56
A few hours later, seated on the floor of a ramshackle inn on the opposite side of Rifthold, Aelin peered at a map they’d marked with the meeting’s location spot—about half a mile from the temple of Temis. The tiny temple was just inside the cover of Oakwald, perched atop a towering slice of rock in the middle of a deep ravine. It was accessible only via two dangling footbridges attached to either side of the ravine, which had spared it from invading armies over the years. The surrounding forest would likely be empty, and if wyverns were flying in, they would no doubt arrive under cover of darkness the night before. Tonight.
Aelin, Rowan, Aedion, Nesryn, and Chaol sat around the map, sharpening and polishing their blades as they talked over their plan. They’d given Evangeline to Nesryn’s father, along with more letters for Terrasen and the Bane—and the baker hadn’t asked any questions.

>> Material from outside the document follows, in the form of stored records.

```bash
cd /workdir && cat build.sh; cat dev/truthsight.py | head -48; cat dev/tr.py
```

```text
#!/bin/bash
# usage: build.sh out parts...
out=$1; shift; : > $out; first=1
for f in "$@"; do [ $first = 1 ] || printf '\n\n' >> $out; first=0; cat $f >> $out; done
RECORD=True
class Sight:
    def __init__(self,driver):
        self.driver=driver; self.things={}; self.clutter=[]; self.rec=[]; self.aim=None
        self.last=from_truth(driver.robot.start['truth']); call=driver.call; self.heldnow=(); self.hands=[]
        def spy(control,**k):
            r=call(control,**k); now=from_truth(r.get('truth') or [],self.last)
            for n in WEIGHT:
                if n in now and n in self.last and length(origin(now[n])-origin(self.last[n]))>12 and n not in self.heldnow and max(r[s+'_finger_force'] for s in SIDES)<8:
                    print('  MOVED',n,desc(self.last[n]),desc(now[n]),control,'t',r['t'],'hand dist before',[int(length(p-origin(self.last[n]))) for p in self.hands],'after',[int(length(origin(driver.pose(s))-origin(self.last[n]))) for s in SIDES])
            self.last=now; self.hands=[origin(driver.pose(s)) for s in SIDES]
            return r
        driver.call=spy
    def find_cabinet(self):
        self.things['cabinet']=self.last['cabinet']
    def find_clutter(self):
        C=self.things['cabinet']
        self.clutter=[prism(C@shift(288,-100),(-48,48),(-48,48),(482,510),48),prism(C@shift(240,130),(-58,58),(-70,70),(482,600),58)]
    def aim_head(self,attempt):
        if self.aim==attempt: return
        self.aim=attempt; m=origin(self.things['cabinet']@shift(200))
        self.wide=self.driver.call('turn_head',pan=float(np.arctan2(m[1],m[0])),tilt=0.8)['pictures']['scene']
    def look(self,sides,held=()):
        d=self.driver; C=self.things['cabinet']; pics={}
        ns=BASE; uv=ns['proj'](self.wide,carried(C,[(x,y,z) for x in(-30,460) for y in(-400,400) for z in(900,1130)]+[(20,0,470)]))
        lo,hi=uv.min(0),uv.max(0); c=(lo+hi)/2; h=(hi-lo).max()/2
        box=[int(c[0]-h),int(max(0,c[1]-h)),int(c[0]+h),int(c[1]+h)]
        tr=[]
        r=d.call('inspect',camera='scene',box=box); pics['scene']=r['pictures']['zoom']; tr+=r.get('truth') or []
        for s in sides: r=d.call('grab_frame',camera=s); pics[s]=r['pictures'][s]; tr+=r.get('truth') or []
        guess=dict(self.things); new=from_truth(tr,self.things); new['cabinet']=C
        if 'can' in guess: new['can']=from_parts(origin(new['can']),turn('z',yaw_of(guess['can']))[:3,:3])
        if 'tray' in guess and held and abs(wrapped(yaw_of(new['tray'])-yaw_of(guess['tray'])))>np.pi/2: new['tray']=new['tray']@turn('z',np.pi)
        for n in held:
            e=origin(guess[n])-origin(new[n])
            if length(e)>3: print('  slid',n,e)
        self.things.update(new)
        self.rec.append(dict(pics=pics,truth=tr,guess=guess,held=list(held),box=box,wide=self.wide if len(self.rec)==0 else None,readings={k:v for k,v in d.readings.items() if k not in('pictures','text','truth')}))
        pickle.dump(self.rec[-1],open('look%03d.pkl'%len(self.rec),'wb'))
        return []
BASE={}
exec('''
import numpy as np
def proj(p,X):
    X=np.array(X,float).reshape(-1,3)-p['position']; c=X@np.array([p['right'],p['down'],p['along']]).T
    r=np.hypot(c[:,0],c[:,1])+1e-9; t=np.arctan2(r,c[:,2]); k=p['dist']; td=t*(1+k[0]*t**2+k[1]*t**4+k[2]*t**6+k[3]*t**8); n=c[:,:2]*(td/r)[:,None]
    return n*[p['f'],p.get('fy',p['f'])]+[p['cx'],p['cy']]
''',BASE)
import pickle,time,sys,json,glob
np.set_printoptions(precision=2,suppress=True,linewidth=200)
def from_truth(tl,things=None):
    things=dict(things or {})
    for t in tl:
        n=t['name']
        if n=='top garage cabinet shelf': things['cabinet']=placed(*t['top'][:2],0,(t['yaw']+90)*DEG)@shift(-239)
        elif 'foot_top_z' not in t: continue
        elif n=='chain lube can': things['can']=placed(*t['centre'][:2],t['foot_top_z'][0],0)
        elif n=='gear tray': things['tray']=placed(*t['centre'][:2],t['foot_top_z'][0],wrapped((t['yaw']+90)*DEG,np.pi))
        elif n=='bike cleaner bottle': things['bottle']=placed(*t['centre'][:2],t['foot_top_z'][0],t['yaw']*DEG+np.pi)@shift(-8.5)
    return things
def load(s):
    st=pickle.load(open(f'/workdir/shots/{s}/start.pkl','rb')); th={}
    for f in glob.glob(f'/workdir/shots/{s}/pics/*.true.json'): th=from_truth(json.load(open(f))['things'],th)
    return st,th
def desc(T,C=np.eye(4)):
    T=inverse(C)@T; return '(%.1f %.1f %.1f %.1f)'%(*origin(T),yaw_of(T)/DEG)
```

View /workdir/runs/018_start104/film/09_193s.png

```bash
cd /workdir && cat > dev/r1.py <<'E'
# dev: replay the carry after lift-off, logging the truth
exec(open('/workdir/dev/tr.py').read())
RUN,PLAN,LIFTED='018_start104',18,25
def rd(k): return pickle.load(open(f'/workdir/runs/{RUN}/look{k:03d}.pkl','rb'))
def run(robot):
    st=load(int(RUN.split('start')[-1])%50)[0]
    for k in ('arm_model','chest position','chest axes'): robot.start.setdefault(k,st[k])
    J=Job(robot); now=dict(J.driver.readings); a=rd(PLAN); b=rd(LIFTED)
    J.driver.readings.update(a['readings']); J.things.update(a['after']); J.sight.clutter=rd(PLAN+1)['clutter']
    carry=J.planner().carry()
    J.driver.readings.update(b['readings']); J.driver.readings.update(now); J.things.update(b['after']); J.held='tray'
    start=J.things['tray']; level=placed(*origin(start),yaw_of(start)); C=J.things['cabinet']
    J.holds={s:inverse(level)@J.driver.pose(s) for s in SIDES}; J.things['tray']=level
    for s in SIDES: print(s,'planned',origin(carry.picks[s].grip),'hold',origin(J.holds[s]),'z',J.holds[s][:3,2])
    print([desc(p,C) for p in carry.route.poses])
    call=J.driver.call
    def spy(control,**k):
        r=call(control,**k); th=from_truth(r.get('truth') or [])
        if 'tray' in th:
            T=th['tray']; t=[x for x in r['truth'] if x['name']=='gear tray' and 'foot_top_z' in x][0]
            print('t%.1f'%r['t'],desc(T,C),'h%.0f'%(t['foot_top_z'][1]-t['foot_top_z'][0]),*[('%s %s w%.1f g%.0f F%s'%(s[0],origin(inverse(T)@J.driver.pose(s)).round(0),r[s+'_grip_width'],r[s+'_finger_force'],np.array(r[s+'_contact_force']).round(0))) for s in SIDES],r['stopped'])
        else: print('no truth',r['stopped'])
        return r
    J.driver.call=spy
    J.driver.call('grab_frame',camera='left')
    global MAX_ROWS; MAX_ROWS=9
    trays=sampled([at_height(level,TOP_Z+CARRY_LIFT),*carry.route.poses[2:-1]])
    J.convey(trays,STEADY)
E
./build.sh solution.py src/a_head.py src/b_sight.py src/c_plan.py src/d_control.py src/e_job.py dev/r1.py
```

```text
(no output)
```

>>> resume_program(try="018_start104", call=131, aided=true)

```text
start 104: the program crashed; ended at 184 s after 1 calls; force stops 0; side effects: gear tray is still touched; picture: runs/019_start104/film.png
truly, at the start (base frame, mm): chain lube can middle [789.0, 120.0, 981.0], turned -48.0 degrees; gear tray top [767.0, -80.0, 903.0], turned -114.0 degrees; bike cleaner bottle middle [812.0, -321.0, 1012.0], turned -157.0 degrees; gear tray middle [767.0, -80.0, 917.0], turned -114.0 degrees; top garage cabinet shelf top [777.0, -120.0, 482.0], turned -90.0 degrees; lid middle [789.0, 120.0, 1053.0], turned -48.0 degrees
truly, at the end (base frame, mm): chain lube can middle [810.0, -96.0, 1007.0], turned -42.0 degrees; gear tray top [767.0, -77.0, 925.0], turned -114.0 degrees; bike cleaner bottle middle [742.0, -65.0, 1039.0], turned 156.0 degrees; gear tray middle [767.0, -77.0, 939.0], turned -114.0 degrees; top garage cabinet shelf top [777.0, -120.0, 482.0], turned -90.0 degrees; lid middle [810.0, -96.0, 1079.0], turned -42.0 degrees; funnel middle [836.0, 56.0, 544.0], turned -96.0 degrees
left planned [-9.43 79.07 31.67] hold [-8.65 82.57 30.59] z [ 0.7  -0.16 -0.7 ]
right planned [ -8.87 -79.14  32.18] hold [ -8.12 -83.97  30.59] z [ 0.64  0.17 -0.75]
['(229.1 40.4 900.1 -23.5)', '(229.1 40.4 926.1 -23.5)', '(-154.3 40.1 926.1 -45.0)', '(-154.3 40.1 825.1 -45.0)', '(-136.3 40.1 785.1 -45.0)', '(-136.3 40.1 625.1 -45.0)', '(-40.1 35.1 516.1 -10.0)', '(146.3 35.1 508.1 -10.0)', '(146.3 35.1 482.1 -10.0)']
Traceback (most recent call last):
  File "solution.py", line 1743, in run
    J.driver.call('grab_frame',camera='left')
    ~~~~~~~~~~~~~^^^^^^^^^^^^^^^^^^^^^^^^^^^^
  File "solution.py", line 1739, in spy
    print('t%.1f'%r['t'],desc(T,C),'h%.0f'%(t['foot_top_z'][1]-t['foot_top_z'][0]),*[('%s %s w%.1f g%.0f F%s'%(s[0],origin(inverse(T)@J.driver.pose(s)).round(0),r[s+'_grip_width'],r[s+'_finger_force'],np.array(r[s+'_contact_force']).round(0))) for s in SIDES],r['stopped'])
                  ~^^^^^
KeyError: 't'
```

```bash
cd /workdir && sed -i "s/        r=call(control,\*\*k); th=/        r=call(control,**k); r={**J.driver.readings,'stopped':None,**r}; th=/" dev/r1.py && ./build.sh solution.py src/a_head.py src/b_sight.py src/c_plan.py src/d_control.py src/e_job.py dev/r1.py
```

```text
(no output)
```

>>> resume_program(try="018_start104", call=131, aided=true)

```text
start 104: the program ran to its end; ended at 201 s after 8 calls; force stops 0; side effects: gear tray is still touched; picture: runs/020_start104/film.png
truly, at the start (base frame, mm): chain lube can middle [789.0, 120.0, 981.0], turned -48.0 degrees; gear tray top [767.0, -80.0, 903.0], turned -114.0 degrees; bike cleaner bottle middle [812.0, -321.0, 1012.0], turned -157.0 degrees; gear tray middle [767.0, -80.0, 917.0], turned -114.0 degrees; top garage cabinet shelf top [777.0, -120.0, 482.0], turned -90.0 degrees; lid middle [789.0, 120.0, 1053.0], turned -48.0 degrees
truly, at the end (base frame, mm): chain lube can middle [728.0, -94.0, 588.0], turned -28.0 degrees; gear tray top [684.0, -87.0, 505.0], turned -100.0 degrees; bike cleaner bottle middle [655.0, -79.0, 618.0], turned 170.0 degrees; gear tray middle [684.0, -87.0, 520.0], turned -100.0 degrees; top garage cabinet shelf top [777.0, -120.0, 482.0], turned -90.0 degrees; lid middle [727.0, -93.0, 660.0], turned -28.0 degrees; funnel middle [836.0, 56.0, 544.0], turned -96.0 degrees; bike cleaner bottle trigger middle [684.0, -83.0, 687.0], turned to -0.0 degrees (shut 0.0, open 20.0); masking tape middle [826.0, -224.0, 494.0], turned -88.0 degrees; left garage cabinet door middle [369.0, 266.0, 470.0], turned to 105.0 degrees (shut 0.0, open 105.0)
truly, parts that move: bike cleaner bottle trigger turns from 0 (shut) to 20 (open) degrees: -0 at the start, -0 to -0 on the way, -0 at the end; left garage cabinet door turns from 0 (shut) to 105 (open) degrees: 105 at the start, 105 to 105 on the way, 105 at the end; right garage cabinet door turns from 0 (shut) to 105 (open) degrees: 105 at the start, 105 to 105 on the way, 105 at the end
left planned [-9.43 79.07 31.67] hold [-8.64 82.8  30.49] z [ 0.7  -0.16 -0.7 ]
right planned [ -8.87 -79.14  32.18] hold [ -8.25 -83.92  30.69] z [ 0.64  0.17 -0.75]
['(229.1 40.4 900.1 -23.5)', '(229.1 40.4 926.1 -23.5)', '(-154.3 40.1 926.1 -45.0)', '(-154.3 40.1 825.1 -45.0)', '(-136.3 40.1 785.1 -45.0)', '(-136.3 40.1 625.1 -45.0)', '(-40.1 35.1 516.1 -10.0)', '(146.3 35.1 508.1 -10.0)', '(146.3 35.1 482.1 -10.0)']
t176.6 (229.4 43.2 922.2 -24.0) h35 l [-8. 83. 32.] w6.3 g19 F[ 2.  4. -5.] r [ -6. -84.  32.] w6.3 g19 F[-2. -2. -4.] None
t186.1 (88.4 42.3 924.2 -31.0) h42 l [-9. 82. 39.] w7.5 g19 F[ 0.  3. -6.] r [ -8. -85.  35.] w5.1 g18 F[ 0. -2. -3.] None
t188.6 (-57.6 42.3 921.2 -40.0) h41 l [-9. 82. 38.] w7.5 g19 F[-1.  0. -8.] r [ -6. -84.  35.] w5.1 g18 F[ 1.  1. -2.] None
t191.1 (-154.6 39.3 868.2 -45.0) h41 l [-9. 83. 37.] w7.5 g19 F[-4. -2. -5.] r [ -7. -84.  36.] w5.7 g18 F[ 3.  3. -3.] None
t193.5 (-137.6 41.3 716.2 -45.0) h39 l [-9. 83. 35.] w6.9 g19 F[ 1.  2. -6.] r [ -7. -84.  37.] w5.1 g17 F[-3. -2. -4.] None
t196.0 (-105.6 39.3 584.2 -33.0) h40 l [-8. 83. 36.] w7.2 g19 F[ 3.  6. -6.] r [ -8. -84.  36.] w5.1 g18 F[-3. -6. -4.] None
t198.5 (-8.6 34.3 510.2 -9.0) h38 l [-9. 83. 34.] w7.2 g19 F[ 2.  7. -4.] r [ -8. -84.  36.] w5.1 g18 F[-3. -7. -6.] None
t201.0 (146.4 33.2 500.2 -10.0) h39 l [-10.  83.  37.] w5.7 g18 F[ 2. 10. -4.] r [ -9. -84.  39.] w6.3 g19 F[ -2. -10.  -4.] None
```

He’d only kissed his youngest daughter on the cheek and announced that he and Evangeline would bake special pies for their return.
If they returned.
“What if she has a collar or a ring on?” Chaol asked from across their little circle.
“Then she loses a head or a finger,” Aedion said baldly.
Aelin shot him a look. “You don’t make that call without me.”
“And Dorian?” Aedion asked.
Chaol was staring at the map as if he would burn a hole through it. “Not my call,” Aelin said tightly.
Chaol’s eyes flashed to hers. “You don’t touch him.”
It was a terrible risk, to bring them all within range of a Valg prince, but … “We paint ourselves in Wyrdmarks,” Aelin said. “All of us. To ward against the prince.”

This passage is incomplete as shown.